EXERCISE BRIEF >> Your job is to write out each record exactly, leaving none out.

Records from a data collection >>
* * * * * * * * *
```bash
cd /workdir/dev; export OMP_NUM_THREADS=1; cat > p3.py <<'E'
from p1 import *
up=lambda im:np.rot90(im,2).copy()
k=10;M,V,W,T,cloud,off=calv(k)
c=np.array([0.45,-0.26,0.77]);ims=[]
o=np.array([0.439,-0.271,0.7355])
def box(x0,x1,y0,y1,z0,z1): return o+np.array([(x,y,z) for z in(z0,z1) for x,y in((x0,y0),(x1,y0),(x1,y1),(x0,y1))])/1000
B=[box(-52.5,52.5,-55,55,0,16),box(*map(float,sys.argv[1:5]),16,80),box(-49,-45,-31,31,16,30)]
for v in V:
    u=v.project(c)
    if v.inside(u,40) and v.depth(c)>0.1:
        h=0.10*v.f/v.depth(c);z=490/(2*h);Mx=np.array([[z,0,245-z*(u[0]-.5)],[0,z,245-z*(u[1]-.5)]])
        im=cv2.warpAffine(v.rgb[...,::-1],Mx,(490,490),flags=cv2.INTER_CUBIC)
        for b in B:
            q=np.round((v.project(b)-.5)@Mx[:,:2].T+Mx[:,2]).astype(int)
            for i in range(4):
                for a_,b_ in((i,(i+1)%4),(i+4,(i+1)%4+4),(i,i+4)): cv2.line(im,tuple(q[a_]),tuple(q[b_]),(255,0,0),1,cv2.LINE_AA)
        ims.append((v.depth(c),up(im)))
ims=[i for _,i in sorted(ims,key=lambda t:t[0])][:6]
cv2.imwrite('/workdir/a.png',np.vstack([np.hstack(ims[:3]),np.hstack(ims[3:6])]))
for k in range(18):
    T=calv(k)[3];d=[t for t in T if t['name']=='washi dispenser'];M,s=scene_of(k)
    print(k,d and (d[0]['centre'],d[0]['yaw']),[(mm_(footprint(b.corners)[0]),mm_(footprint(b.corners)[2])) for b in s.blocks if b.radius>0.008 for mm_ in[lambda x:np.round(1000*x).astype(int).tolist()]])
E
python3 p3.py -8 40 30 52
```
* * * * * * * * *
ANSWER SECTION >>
```bash
cd /workdir/dev; export OMP_NUM_THREADS=1; cat > p3.py <<'E'
from p1 import *
up=lambda im:np.rot90(im,2).copy()
k=10;M,V,W,T,cloud,off=calv(k)
c=np.array([0.45,-0.26,0.77]);ims=[]
o=np.array([0.439,-0.271,0.7355])
def box(x0,x1,y0,y1,z0,z1): return o+np.array([(x,y,z) for z in(z0,z1) for x,y in((x0,y0),(x1,y0),(x1,y1),(x0,y1))])/1000
B=[box(-52.5,52.5,-55,55,0,16),box(*map(float,sys.argv[1:5]),16,80),box(-49,-45,-31,31,16,30)]
for v in V:
    u=v.project(c)
    if v.inside(u,40) and v.depth(c)>0.1:
        h=0.10*v.f/v.depth(c);z=490/(2*h);Mx=np.array([[z,0,245-z*(u[0]-.5)],[0,z,245-z*(u[1]-.5)]])
        im=cv2.warpAffine(v.rgb[...,::-1],Mx,(490,490),flags=cv2.INTER_CUBIC)
        for b in B:
            q=np.round((v.project(b)-.5)@Mx[:,:2].T+Mx[:,2]).astype(int)
            for i in range(4):
                for a_,b_ in((i,(i+1)%4),(i+4,(i+1)%4+4),(i,i+4)): cv2.line(im,tuple(q[a_]),tuple(q[b_]),(255,0,0),1,cv2.LINE_AA)
        ims.append((v.depth(c),up(im)))
ims=[i for _,i in sorted(ims,key=lambda t:t[0])][:6]
cv2.imwrite('/workdir/a.png',np.vstack([np.hstack(ims[:3]),np.hstack(ims[3:6])]))
for k in range(18):
    T=calv(k)[3];d=[t for t in T if t['name']=='washi dispenser'];M,s=scene_of(k)
    print(k,d and (d[0]['centre'],d[0]['yaw']),[(mm_(footprint(b.corners)[0]),mm_(footprint(b.corners)[2])) for b in s.blocks if b.radius>0.008 for mm_ in[lambda x:np.round(1000*x).astype(int).tolist()]])
E
python3 p3.py -8 40 30 52
```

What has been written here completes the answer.